Wednesday 14 August 2013

Raspberries, Human Agency and Music

As academics, we have a tendency to think too much. There are pathologies of thought - the main one manifesting itself as a lack of humour, where all the earnestness and seriousness becomes a form of narcissism. The only defense is to pop our own bubble. That moment of revolt is a moment of freedom. It is where we step outside our abstractions (or someone else's abstraction that we got caught up in) and say "this is a load of wank, isn't it?" It is the 'wank' moment (or the 'bollocks' moment if your prefer) that is the real trigger for revolution: when leaders become figures of fun, the emporer is seen to have no clothes (clothes made out of piezoelectric fibre indeed!), and we all look at each other and laugh. Alethia is closely related to catharsis.

There is a reason, I think, that the classical period in music stands out above all others. It is the period that subsumed humour as a structural principle. From Haydn's 'surprises' and jokes to Beethoven's Bagatelles and Mozart's farces, always in this music there is anticipation of the wise fool disrupting the proceedings, and in the process, setting everyone free. Of course, in literature, humour is there from the beginning, but assimilating it into music was a special moment because music is so much more elemental, and easily tempts us into worlds which are beautiful but otherworldly. The classical moment was the moment humans could situate themselves between the sublime beauty of other-worldliness and the decisive moments of comic intervention which would make everyone sit up.

I've been making a lot of "ambient" electronic music recently. I find myself getting caught up in the melifluous fluctuations of sonority which seem to only be possible with electronics. Strangely, once started, these sonic environments are difficult to escape. "What would Beethoven do?" I ask myself. Well, he would want to break the flow; he would want to do something different. Because fundamentally, as human beings, that's what we are really about - doing something different. It is also the principle of intellectual endeavour.

I remind myself of this as I look at the unfolding disaster of the UK Higher Education landscape and particular anxiously at what's happening in science. The dominance of big data cranking in almost every science is seductive in the same way as ambient music: everything becomes process. Who's going to blow the raspberry? Who's going to say the emporer hasn't any clothes? Who's going to say "if we carry on doing this, we'll  forget what science is about"... (actually,  Bill Amos has said that recently: http://www.timeshighereducation.co.uk/comment/opinion/big-science-big-hype-big-mistake/2005124.article)

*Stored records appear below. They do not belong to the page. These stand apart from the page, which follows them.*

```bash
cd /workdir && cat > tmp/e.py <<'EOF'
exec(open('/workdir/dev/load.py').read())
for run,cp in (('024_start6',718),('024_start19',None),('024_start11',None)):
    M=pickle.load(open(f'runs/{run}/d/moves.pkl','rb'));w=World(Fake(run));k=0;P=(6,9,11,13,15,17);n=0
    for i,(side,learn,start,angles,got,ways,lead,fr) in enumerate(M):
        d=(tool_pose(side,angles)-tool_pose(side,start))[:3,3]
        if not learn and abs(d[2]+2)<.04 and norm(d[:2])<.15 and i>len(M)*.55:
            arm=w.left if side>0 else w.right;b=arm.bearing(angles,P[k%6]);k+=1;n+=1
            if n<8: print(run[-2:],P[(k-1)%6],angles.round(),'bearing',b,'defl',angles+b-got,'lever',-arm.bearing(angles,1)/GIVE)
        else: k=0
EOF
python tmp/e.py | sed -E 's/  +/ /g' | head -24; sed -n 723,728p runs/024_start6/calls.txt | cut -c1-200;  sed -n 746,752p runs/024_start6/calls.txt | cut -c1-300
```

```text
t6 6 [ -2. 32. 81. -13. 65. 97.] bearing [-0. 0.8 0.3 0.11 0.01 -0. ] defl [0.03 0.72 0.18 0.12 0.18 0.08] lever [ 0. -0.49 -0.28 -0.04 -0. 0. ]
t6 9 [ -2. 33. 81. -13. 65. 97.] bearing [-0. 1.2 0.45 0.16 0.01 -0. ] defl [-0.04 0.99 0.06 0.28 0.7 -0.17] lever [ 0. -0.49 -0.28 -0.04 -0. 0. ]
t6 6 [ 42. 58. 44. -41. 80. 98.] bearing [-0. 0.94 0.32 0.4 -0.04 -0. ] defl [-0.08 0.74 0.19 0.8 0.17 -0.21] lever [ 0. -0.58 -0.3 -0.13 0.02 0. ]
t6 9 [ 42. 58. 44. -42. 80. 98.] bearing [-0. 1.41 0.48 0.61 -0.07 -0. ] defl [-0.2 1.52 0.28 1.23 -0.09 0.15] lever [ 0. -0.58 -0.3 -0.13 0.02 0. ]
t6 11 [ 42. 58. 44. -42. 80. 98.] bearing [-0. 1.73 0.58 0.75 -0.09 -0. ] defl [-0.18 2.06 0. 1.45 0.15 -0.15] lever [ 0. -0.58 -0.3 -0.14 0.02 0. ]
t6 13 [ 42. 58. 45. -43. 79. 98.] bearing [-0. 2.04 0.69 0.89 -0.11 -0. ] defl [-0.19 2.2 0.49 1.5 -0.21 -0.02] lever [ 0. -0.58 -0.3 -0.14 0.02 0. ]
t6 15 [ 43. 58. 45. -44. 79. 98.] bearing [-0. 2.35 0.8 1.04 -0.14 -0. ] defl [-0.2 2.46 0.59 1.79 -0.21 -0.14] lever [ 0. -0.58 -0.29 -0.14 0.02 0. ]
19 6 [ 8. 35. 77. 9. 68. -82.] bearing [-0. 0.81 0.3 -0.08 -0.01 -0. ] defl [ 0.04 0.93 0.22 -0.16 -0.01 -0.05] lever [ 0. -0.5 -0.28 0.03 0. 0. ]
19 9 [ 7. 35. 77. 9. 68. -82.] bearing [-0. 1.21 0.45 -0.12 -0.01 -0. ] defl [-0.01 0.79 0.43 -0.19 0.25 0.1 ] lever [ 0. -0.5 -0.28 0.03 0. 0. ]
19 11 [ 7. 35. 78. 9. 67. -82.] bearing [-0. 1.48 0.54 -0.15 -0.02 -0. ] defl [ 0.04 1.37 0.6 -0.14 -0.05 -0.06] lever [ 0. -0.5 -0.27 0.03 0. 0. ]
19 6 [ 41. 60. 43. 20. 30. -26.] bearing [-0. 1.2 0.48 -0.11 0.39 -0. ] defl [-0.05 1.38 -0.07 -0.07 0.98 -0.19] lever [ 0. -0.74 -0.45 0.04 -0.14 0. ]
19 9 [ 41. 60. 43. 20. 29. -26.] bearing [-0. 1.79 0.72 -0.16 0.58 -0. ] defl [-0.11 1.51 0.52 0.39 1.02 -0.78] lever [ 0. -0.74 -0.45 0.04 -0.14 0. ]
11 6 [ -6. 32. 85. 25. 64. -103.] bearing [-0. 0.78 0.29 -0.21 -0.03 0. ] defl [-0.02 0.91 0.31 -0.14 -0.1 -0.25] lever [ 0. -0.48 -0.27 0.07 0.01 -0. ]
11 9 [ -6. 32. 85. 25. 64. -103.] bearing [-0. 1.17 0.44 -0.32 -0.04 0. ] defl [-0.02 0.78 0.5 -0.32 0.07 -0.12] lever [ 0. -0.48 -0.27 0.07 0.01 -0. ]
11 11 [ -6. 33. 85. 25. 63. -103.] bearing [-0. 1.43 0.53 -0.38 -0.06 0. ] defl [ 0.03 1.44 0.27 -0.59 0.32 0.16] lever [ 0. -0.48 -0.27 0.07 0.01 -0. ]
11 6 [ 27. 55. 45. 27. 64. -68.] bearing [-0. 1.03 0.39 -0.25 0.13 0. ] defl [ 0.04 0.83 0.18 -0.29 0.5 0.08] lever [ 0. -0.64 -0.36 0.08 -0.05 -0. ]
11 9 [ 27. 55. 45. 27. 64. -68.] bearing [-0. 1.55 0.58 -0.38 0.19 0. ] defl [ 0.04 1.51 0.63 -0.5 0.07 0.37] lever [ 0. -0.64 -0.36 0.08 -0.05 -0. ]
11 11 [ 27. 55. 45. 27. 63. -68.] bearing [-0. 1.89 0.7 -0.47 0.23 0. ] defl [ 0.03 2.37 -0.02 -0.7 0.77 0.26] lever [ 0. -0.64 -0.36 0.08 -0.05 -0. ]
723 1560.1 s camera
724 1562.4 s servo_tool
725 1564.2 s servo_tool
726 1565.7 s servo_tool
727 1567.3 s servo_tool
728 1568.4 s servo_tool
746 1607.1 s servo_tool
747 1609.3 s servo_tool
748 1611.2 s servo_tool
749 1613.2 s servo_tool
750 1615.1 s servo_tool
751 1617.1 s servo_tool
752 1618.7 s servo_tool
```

Maybe it would help if we could refind a way to blow raspberries in ambient music! Most contemporary music is 'process music' - motoric rhythms, subtle changes of texture, clever transformations, inflections, timbres, etc are par for the course.  I've always felt Michael Tippett was ahead of his time because the spikiness of his music doesn't fit this pattern at all. He understood Beethoven better than anyone, and like Beethoven, he breaks movement with out-of-place outbursts. But that is the human moment - and Tippett's music speaks it more clearly than many other 20th century composers (maybe Shostakovich also knew about this). So Tippett may be my model.

It's a model that's more broadly applicable though. When the education system has itself become subsumed into a process that nobody seems to be able to determine or control, and where everyone is in a kind of spaced-out confusion, we need to look for the raspberry blowers. Education needs its human moment quite urgently.